Data is always historical. However our goals are always future focused.
There is a science and art to data and strategy. One part is very rational, and another is emotional. Knowing how to merge the two, and depart from the obvious is where true innovation starts to occur.
People turn to analytics to measure performance, determine data driven insights, and establish strategy based off the summation of all of this. This type of thinking is great for identifying outliers, becoming aware of existing behavior, and a several other types of insights. For the most part I personally think this can be incremental. This has a place. I am not saying its good or bad. It just shows you exactly what you went looking for.
Now lets consider another part of this equation. Where do you want to be in x months? Could it be that we need to incorporate an entirely new way of thinking that is not currently being measured. Something that no one is looking for. If we need to make leaps, instead of incremental milestones in progress, sometimes we need to step aside from the data and set our own goals using new tools and create new data sets.

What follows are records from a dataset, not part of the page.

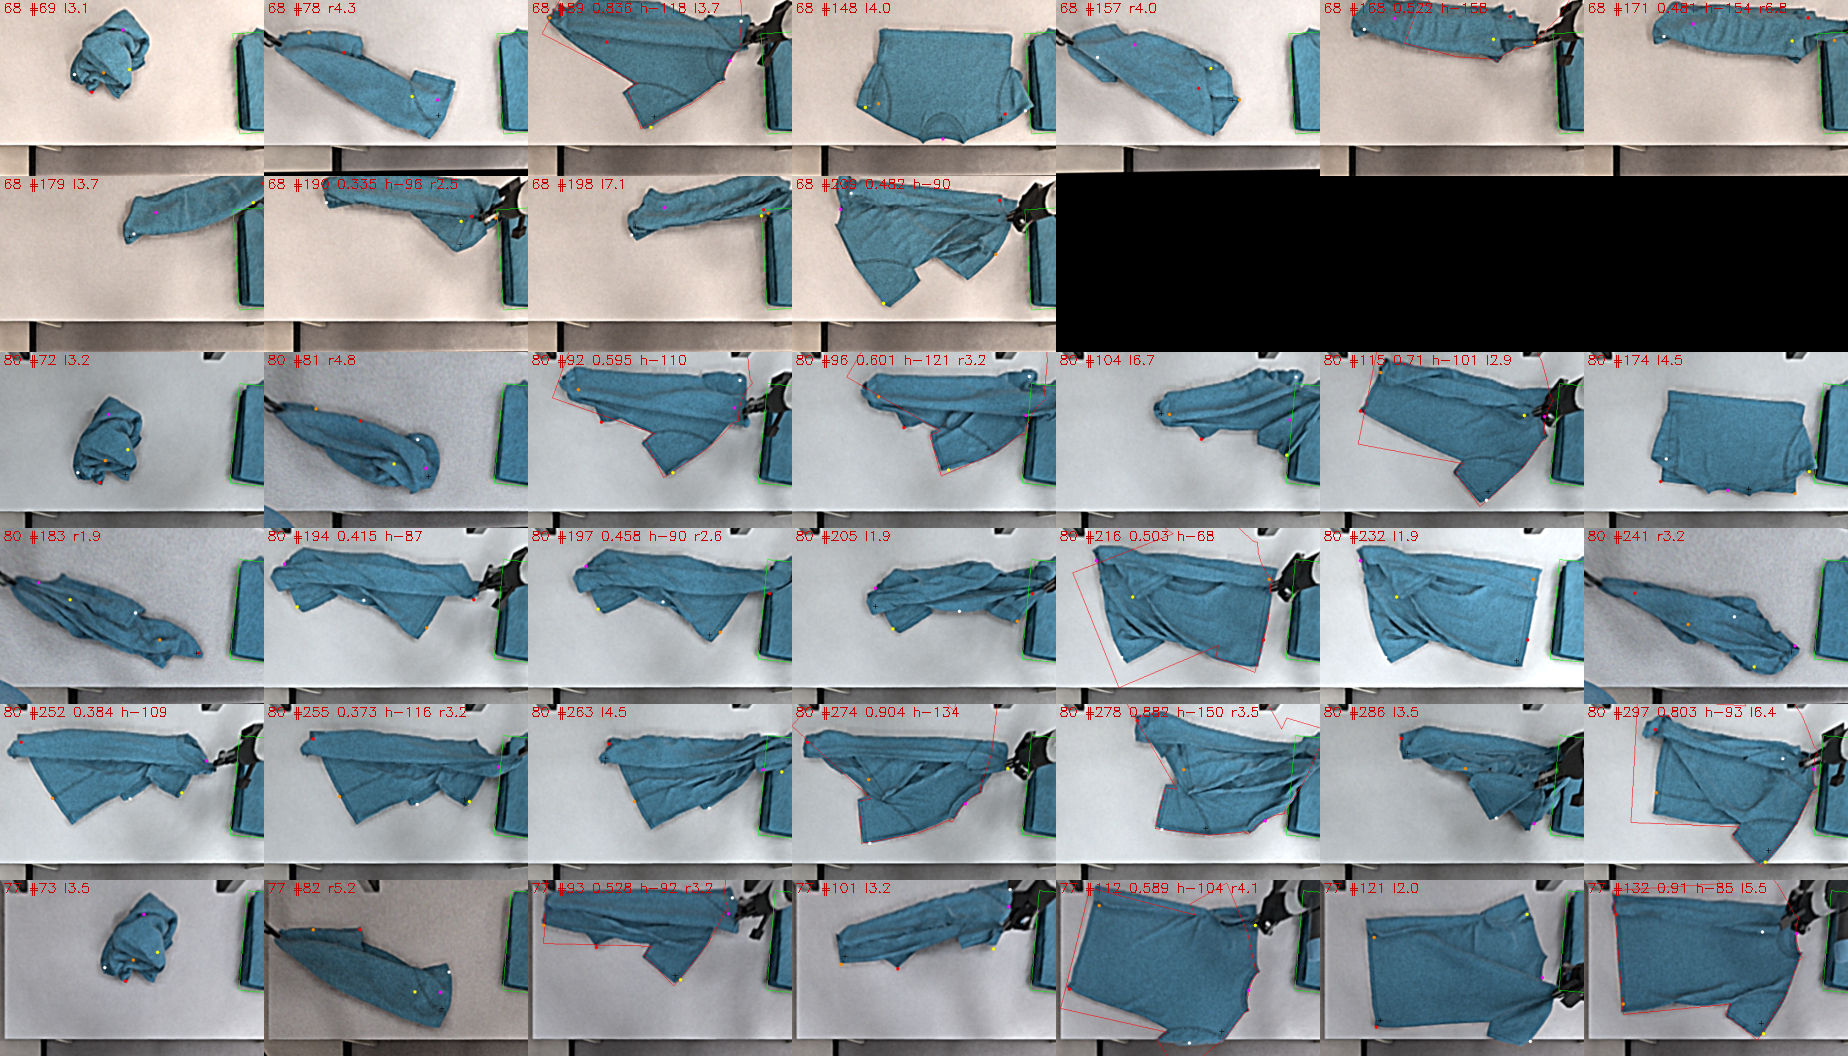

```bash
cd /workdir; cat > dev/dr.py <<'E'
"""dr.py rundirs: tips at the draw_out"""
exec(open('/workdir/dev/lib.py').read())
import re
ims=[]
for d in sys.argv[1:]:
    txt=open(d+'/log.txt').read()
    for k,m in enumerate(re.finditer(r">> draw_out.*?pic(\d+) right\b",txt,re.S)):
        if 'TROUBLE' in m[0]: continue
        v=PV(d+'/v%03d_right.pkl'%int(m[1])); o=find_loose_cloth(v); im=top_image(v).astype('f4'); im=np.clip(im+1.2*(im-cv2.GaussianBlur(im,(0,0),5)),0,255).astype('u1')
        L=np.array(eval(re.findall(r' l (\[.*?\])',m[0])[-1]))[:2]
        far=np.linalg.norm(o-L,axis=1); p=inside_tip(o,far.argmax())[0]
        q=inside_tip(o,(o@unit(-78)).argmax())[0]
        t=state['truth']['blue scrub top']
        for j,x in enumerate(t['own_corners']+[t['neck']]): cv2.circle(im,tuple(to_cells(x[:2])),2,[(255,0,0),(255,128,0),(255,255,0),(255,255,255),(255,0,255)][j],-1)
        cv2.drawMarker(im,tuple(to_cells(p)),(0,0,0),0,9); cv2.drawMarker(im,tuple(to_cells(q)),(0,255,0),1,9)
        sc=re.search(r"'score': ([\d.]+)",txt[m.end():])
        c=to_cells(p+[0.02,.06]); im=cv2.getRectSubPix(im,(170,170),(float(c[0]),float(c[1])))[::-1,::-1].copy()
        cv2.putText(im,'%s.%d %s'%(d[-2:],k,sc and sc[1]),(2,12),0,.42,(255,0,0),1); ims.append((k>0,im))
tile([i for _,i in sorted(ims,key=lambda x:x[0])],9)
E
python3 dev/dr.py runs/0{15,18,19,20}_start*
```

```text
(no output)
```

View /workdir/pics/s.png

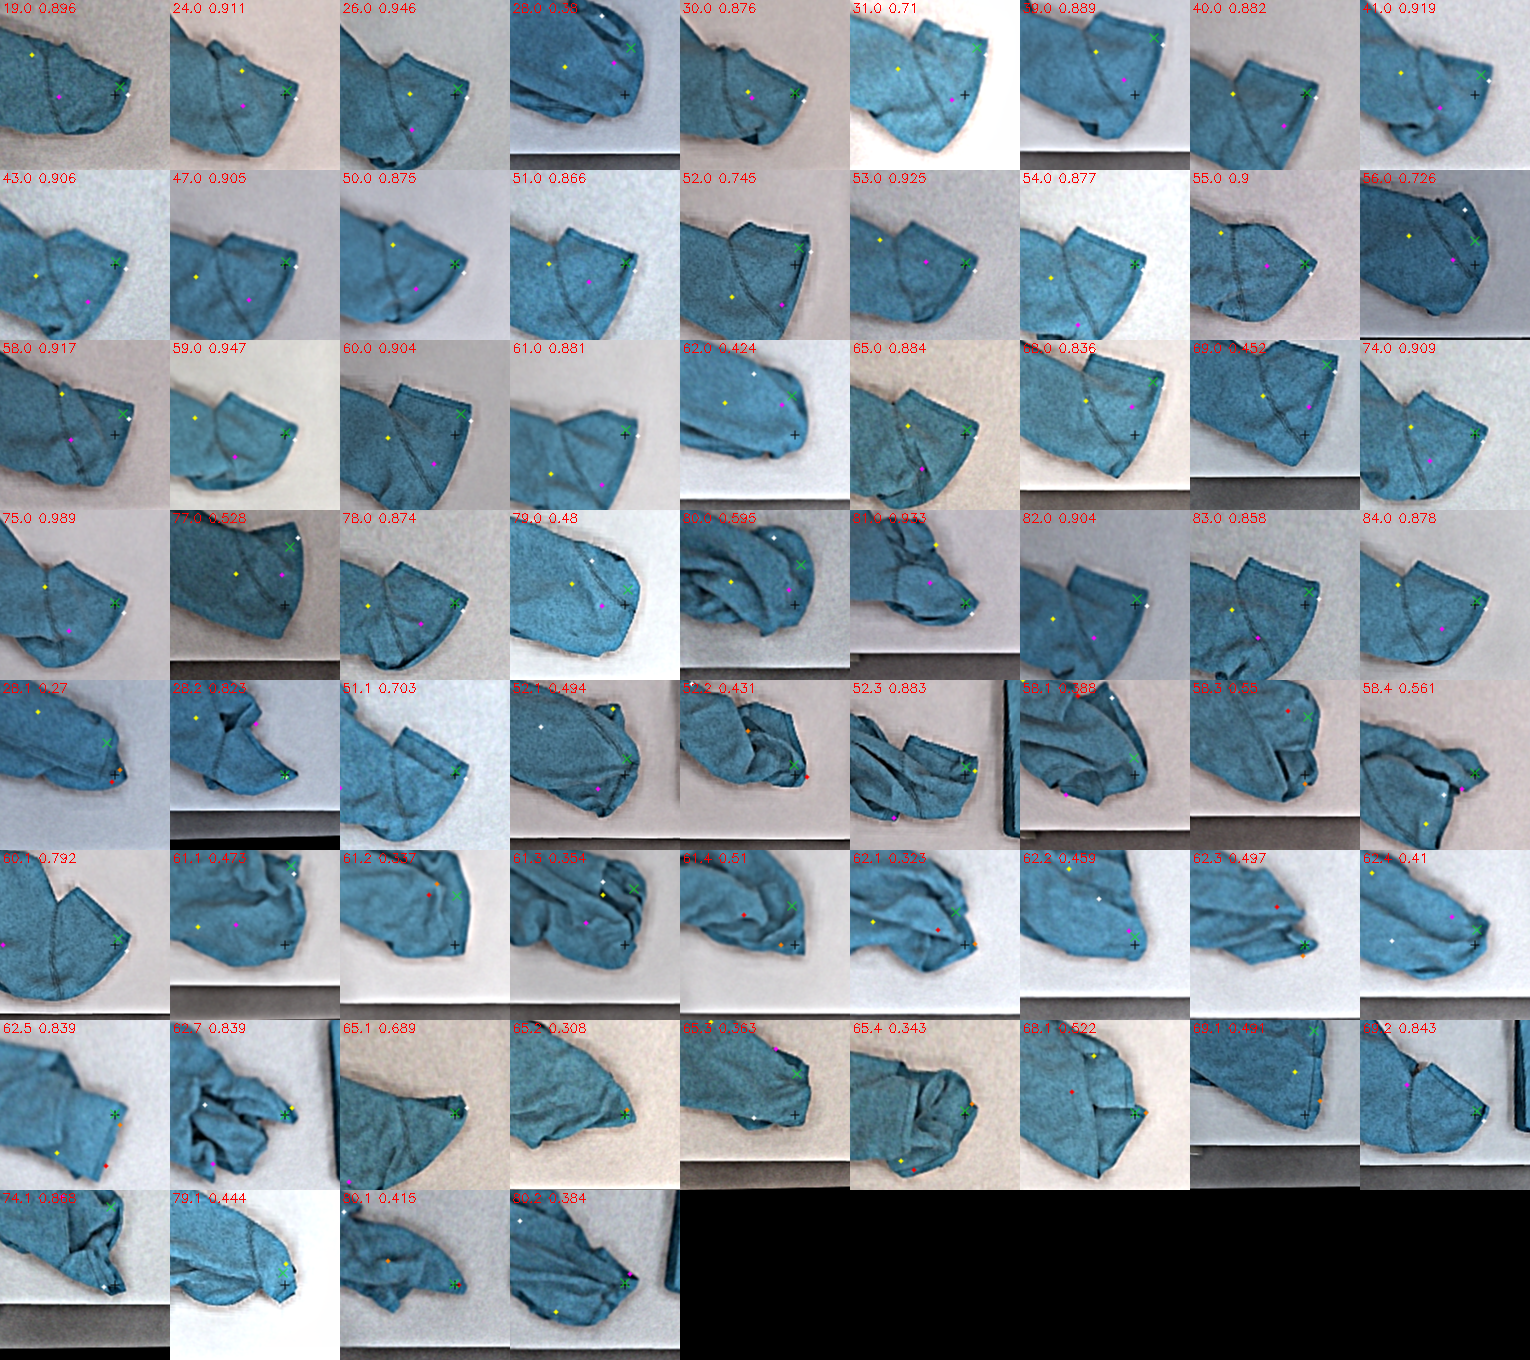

The issue with ONLY relying on historical data is that innovation does not always show up in a data set. Even if you crowdsource popular opinions of what people want, they can only think so far ahead. And sometimes the true disruptions and innovative outliers are overlooked to make a prettier graph. This is an common issue in social media.
These outliers could be the next ipad, tesla, or facebook. Reference here to the famous Henry Ford quote ” If I had asked people what they wanted, they would have said faster horses.” Sometimes the data was right, but to grow and move ahead, one needs to assume the data could be wrong if you could see what the future data would look like. Things change.
There is a science and art to data and strategy. One part is very rational, and another is emotional. Knowing how to merge the two, and depart from the obvious is where true innovation starts to occur.
Data can always show you where you have been. But it cannot always show you the best path forward.
pd – 18 minutes.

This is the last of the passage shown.